In a study to evaluate drug efficacy, the manufacturer of a new type of generic drug for treating a
disease wants to investigate the effectiveness of this generic drug as compared to the traditional
brand name drug, At the present time, the brand name drug is the only approved treatment for the
disease. Patients diagnosed with the disease have low concentration of a specific factor in their
blood.

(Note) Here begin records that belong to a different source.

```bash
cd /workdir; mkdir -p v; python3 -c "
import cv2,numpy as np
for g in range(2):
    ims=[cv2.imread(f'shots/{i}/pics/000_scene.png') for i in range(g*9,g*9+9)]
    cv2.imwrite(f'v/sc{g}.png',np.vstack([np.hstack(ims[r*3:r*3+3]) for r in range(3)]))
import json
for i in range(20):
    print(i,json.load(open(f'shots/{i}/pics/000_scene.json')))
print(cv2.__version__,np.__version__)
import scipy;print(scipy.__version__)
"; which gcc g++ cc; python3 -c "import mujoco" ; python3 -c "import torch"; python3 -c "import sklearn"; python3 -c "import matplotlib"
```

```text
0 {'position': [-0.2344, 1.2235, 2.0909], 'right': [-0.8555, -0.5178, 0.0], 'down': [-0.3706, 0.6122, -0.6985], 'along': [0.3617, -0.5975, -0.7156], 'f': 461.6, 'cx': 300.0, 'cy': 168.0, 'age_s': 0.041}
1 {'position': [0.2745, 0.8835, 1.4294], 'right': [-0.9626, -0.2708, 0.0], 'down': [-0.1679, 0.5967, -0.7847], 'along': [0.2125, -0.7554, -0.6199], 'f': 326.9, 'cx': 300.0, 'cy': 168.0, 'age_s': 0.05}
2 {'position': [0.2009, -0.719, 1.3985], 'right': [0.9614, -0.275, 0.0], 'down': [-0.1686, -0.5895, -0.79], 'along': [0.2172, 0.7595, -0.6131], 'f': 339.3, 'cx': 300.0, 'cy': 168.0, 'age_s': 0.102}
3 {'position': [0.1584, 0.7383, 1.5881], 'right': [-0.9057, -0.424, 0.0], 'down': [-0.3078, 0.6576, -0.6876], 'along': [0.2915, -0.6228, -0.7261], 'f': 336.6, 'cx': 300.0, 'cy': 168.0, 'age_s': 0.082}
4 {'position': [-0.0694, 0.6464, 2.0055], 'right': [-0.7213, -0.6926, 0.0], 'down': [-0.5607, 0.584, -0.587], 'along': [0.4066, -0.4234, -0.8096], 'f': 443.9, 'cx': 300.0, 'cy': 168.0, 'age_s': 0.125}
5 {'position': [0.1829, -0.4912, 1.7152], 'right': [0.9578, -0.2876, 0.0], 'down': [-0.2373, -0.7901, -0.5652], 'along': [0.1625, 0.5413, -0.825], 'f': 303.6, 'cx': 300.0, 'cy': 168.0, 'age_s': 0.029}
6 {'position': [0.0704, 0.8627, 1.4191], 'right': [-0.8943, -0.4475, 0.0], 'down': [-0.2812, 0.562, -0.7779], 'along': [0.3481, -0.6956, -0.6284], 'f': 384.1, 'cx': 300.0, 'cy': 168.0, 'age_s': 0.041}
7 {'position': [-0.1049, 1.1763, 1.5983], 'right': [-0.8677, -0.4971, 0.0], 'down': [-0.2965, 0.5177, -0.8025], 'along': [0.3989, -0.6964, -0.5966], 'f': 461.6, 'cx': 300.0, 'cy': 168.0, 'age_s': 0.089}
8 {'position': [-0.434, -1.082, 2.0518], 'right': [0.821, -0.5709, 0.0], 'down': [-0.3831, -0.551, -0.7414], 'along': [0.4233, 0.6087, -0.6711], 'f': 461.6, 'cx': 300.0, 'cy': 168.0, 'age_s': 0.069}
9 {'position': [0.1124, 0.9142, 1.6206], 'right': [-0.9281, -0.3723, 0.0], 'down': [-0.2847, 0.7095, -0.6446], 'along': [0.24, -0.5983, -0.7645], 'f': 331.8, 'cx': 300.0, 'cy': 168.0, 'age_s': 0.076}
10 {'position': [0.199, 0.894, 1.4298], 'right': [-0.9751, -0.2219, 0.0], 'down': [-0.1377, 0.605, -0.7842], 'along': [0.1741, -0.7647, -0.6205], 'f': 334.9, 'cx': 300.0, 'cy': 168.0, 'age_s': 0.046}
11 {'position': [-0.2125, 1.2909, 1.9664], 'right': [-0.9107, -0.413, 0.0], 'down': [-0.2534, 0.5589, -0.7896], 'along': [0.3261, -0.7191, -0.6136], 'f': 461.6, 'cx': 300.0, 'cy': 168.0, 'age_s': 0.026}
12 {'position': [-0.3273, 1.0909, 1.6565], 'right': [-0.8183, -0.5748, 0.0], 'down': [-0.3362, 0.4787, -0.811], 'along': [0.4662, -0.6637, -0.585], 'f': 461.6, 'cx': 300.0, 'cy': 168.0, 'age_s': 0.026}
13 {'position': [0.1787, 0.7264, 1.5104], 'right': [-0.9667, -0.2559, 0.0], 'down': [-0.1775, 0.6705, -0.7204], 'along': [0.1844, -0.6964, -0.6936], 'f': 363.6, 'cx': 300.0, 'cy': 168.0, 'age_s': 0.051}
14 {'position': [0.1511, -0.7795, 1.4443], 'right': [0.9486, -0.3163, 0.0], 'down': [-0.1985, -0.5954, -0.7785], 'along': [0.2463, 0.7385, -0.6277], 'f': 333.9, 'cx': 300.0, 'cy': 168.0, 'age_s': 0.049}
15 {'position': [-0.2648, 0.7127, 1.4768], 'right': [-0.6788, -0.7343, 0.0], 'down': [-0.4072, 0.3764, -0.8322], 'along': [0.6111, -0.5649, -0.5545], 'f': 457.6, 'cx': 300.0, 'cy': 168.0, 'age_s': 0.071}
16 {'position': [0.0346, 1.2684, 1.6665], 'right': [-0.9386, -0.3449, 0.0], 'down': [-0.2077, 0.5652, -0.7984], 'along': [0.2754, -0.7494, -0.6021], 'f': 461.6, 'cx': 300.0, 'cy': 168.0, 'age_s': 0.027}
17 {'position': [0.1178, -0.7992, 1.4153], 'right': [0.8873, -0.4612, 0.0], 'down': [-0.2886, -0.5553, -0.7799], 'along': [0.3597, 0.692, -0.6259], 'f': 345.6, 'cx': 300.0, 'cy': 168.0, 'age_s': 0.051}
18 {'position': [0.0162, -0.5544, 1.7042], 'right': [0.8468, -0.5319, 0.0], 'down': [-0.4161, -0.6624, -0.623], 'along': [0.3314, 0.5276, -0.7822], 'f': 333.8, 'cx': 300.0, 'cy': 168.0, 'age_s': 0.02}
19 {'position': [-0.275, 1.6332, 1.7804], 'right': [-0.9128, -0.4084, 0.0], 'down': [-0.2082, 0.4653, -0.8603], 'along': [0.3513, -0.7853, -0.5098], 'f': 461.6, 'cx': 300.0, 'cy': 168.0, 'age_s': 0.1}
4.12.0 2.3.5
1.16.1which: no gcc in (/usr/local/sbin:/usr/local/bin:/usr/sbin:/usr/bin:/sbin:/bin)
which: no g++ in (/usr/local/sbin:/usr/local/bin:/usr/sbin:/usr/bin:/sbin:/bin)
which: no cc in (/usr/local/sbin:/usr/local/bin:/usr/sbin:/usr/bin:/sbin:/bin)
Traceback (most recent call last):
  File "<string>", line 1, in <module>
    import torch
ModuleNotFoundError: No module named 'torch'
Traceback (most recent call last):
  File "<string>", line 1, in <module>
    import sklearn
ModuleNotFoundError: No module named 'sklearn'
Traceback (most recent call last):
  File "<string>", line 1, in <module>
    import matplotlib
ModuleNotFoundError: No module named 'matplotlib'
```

Treatment with the brand name drug will result in an increase in the concentration of the
specific factor in the blood. An experiment is conducted in which 10 patients currently with the
disease are randomly assigned to receive either the generic drug or the brand name drug for a
period of 9 months. After 9 months have elapsed, a measure of the concentration level of the
specific factor in the blood is obtained for each patient. The results are shown in Table Q1.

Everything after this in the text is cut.